Seperti aku dan keluargaku, juga beruk atau ayam, kursi memiliki kaki untuk menopang tubuhnya supaya dapat kokoh berdiri. Tapi, kursi tidak pernah menggunakan kakinya untuk berjalan. Akibatnya, apabila aku, misalnya, sedang dikuasai sedih atau marah yang mengilat, sehingga berjalan di dalam rumah dengan mata lupa melihat, aku kerap menabrak kursi itu. Ia sering terjungkal, tapi entah mengapa, tak sekalipun padaku, ia pernah menyiratkan raut dendam atau kesal.
Setiap bertabrakan dengannya, tubuhku jadi pegal. Amarah atau sedihku pun semakin berwujud mendung tebal. Kerap kuhujankan ludahku pada dia yang terjungkal. Dia diam saja, hening dalam kekayuan yang kekal. Mengapa kau tak menghindar, bengal?, makiku.
Kadang-kadang, kala aku memandang kursi dan di saat yang sama kursi itu memandang aku, aku merasa ada hantu kemalasan yang menjangkiti dirinya, kekuatan halus yang membuatnya tak ingin melarikan diri agar selamat dari amukan langkahku. Langkah yang sering brutal, bila awan marah atau awan sedih menggayuti mataku tak ubahnya genangan kopi kental.
Pernah aku tak habis pikir pada jalan pikiran kursi itu, mengapa dia dingin saja bila teraniaya. Padahal, bukan hanya penganiayaanku yang diterimanya. Kucing yang bila malam tidur di dekat tungku dan tumpukan kayu di dapur keluargaku, tak hanya sekali kusaksikan memberaki kursi pendiam itu. Setelah berak, kucing melompat dari dirinya. Berjalan lengang sambil sesekali menoleh dan melontarkan suara cukup misterius padanya. Kursi pun menatap kucing, tapi kursi hanya hening.

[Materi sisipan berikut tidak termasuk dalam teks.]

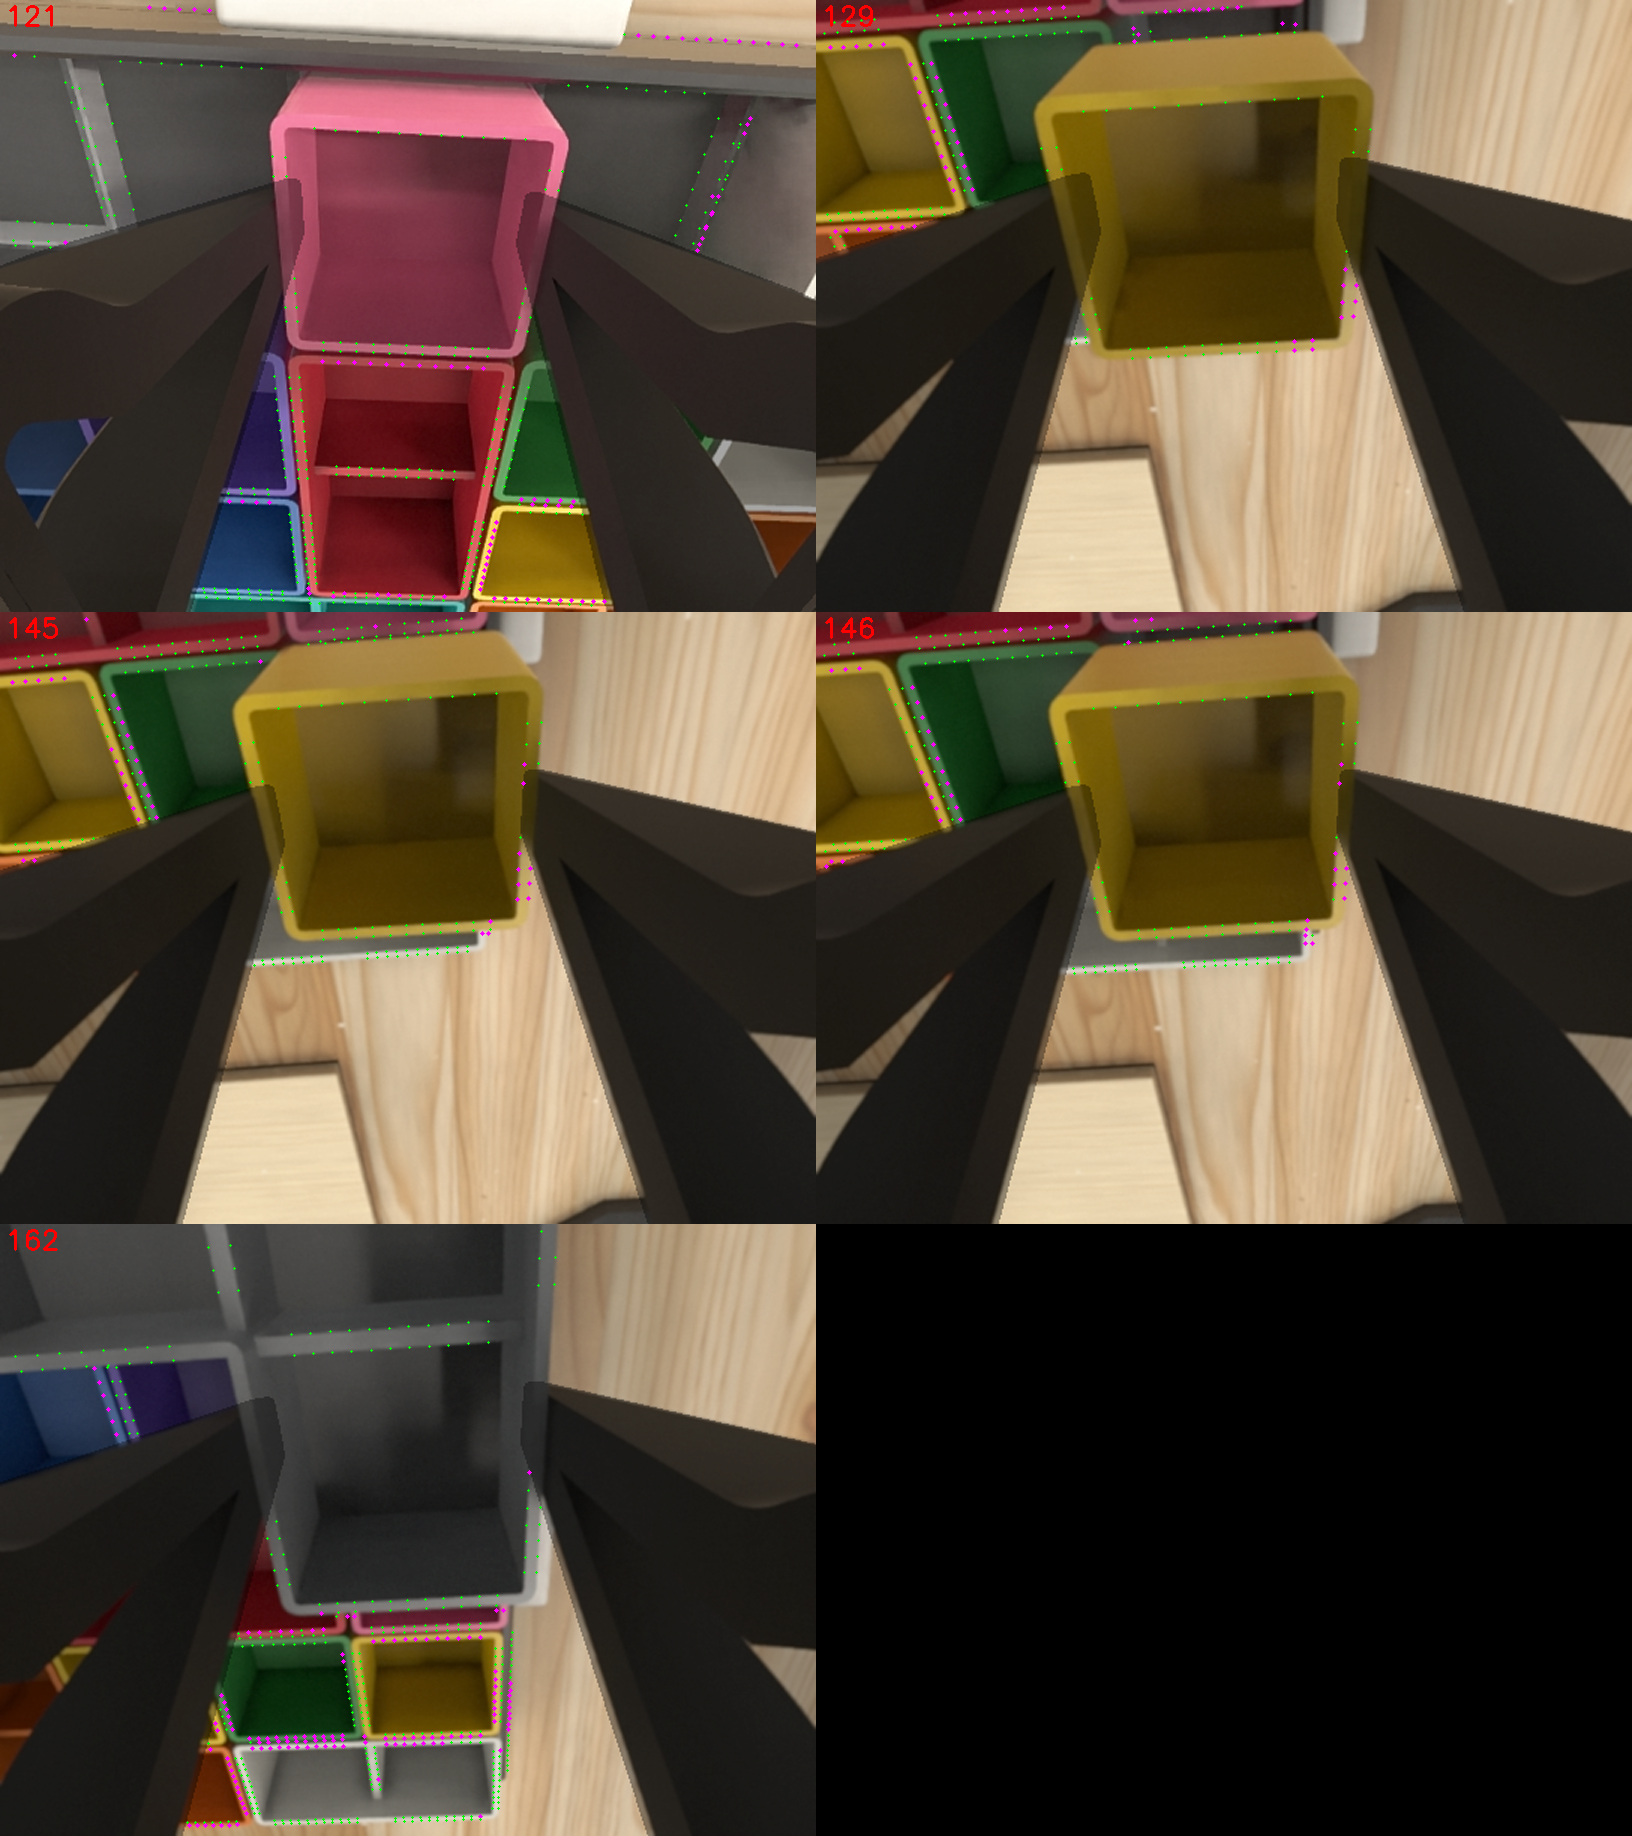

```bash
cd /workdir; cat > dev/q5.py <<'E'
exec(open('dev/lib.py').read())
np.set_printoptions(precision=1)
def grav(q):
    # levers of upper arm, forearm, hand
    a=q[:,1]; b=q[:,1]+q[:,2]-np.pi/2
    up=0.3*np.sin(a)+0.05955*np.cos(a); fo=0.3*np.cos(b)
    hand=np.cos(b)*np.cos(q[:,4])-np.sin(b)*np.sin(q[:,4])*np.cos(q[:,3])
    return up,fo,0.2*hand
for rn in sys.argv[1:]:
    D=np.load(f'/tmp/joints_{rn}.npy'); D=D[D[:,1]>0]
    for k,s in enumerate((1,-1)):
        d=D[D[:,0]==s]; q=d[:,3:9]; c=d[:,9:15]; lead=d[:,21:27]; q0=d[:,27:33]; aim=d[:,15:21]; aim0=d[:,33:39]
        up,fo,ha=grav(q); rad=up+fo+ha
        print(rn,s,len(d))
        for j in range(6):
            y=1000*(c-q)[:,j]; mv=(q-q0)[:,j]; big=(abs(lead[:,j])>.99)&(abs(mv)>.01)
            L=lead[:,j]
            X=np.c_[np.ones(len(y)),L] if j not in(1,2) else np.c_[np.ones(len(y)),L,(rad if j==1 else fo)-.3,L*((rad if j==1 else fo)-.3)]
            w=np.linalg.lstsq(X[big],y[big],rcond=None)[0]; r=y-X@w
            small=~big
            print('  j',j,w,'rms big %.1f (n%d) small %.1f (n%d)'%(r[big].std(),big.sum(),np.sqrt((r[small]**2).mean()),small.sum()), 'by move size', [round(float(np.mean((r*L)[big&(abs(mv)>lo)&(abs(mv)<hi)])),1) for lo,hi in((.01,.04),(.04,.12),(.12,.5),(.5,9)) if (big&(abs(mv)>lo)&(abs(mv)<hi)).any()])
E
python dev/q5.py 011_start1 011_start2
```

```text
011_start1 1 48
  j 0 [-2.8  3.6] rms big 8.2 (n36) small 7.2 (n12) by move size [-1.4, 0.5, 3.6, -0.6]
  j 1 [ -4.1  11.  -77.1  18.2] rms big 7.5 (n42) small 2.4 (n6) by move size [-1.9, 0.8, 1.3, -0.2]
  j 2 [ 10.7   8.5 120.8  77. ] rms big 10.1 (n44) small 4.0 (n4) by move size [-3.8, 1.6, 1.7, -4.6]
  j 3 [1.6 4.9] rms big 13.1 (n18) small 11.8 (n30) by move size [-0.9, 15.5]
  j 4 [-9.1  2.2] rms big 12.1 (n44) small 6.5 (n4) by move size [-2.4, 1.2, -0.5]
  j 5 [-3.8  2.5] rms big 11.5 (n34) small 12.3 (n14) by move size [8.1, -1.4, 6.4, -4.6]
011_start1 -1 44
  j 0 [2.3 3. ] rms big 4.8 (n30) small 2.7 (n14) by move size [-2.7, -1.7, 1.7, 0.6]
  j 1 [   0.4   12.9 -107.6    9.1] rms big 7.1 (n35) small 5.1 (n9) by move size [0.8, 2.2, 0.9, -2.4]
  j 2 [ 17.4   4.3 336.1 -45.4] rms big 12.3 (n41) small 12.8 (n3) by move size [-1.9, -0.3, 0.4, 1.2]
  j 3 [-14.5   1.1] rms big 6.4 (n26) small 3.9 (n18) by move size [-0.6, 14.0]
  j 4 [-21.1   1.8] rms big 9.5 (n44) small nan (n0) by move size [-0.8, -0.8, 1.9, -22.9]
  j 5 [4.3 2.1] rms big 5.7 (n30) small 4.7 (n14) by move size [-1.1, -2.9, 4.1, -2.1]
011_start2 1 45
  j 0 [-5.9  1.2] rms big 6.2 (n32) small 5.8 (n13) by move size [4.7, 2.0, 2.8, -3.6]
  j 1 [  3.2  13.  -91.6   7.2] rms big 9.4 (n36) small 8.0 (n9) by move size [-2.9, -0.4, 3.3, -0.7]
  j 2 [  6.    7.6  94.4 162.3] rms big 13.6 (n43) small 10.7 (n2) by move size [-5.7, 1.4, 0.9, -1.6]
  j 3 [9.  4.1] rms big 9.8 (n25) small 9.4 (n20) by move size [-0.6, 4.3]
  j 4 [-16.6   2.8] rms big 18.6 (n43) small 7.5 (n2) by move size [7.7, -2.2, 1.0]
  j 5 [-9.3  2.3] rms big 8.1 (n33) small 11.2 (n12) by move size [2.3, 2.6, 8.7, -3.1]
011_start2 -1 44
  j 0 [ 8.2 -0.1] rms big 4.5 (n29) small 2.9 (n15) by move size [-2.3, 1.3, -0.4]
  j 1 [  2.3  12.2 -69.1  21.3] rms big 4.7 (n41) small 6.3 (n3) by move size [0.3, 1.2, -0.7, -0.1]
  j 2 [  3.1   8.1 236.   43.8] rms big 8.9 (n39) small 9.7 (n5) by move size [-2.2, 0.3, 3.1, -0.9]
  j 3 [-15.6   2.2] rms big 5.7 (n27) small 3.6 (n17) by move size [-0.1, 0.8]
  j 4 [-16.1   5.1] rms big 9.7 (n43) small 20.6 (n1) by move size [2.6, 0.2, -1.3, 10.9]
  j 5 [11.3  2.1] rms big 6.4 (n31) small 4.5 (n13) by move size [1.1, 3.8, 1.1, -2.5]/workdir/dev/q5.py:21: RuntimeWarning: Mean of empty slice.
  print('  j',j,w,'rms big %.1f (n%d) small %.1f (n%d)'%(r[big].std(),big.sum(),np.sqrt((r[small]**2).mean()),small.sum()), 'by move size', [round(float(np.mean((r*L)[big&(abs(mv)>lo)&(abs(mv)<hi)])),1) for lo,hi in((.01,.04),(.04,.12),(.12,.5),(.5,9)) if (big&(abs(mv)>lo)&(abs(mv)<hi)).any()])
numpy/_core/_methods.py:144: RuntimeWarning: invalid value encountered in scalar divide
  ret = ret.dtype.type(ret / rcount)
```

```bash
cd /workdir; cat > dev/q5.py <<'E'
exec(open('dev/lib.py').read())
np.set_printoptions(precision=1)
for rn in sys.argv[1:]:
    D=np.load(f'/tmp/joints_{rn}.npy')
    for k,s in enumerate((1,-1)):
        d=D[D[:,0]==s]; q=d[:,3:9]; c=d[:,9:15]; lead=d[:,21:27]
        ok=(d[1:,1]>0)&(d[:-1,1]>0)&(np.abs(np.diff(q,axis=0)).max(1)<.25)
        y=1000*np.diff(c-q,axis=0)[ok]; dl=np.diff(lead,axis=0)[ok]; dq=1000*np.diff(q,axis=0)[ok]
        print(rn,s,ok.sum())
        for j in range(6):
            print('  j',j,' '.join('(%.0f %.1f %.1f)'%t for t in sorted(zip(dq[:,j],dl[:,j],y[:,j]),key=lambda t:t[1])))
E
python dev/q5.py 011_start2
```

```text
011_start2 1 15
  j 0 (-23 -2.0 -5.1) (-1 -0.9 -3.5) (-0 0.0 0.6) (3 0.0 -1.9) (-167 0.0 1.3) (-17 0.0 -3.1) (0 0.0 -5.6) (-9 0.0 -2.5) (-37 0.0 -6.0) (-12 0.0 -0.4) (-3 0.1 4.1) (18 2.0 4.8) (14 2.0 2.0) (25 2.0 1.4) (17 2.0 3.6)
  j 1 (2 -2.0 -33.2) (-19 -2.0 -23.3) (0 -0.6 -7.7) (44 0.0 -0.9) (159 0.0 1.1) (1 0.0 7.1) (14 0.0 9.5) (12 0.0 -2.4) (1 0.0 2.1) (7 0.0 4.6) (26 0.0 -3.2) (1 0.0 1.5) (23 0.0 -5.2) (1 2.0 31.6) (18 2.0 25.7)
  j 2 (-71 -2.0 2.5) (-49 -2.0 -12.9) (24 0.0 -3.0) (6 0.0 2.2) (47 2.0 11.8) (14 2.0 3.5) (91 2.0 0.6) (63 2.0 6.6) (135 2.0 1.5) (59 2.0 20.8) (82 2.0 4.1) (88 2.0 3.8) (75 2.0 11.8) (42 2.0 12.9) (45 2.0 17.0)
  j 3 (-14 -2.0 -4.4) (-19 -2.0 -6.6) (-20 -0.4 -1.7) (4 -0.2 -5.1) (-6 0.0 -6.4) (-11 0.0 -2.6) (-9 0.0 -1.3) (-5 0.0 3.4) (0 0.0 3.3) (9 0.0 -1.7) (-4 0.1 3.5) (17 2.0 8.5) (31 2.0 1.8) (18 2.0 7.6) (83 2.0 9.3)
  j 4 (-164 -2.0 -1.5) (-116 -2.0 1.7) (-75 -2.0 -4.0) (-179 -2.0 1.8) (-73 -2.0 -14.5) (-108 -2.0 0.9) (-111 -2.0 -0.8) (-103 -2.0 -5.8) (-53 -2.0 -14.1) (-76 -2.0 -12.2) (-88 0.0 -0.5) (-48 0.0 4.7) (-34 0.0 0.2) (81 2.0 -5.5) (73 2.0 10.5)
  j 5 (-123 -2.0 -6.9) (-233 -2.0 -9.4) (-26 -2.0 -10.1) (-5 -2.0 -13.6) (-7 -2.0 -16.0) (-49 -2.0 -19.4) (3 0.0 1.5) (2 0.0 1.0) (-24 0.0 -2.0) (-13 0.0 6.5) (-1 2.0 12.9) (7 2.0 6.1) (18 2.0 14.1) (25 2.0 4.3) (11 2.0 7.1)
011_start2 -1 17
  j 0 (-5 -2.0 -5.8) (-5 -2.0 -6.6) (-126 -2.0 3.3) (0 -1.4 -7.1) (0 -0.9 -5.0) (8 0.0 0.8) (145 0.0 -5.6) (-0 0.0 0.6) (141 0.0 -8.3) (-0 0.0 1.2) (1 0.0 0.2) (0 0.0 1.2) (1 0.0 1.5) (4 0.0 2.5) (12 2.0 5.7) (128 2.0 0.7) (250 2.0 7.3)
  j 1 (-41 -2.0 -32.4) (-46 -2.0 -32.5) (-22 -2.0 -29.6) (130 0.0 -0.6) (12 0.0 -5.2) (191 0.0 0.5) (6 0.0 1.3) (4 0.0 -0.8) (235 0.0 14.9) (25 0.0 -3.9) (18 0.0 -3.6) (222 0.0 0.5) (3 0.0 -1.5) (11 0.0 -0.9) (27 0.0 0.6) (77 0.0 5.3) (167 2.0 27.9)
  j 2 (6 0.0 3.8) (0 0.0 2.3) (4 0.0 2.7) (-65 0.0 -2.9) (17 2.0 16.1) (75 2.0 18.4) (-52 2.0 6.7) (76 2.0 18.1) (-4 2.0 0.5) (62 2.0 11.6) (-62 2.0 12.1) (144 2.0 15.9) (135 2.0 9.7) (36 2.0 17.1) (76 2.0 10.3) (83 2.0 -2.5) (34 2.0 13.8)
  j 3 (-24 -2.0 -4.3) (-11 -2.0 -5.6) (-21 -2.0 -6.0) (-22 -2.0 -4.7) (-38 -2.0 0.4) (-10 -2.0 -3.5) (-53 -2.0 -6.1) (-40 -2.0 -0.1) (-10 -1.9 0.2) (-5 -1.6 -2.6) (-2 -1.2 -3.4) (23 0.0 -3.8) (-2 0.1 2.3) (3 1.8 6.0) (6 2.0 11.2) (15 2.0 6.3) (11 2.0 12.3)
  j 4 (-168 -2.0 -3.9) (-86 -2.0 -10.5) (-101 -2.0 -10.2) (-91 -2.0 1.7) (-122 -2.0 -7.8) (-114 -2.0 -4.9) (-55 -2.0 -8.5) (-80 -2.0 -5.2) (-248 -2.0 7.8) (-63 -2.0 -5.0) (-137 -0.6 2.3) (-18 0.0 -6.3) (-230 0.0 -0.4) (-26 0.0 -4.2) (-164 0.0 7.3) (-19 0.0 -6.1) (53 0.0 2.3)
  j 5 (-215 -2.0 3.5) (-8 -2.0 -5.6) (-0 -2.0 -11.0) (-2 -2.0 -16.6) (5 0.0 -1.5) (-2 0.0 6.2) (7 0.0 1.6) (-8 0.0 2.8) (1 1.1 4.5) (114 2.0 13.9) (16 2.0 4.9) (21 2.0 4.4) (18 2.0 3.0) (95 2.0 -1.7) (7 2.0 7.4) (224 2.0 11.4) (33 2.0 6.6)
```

Ibuku marah sekali setiap menemukan kotoran kucing terbaring di atas kursi. Perempuan tua itu akan mencari-cari kucing untuk meminta penjelasan, mengapa tidak berak di tempat yang telah jadi kesepakatan. Tapi, kucing malah melancong entah ke mana, sehingga ibu yang kedongkolannya tak tersalurkan segera menggerutui si kursi, mengapa kau tak menghindar, bengal!, maki ibu.
Belum lagi kaki kakakku yang sering menginjaknya setiap ingin mengambil sesuatu yang tinggi letaknya, yang apabila kursi tak kuat menahan berat tubuh kakakku, ia akan bergoyang. Hal ini menyebabkan jantung kakakku berdegup lebih kencang. Kakakku akan gugup saat kursi itu bergoyang. Biasanya ia tak jadi mengambil yang ingin ia ambil. Ia akan turun dari kursi itu, menendangnya, lalu mengambil tangga atau benda lain yang lebih kokoh untuk pijakkan kakinya.
Setiap pagi, sebelum pergi sekolah atau bermain, adikku selalu duduk, memasang sepatu, sambil sesekali meletakkan kentut di kursi itu. Entah apa perasaan kursi pemurung itu, sehingga ketika adikku selesai kentut lalu pergi sekolah atau bermain, kursi tak juga bergerak meninggalkan rumahku. Ia tetap di tempatnya, dingin bersahaja menanti aniaya berikutnya, menunggu pantat-pantat yang membuatnya memiliki peran di dunia, pantat dan seisinya, pantat dan segala yang tersimpan dan keluar dari lubangnya, pantat dan bagian tubuh lain yang berhubungan dengannya, pantat yang ia butuhkan dan barang kali masih membutuhkannya.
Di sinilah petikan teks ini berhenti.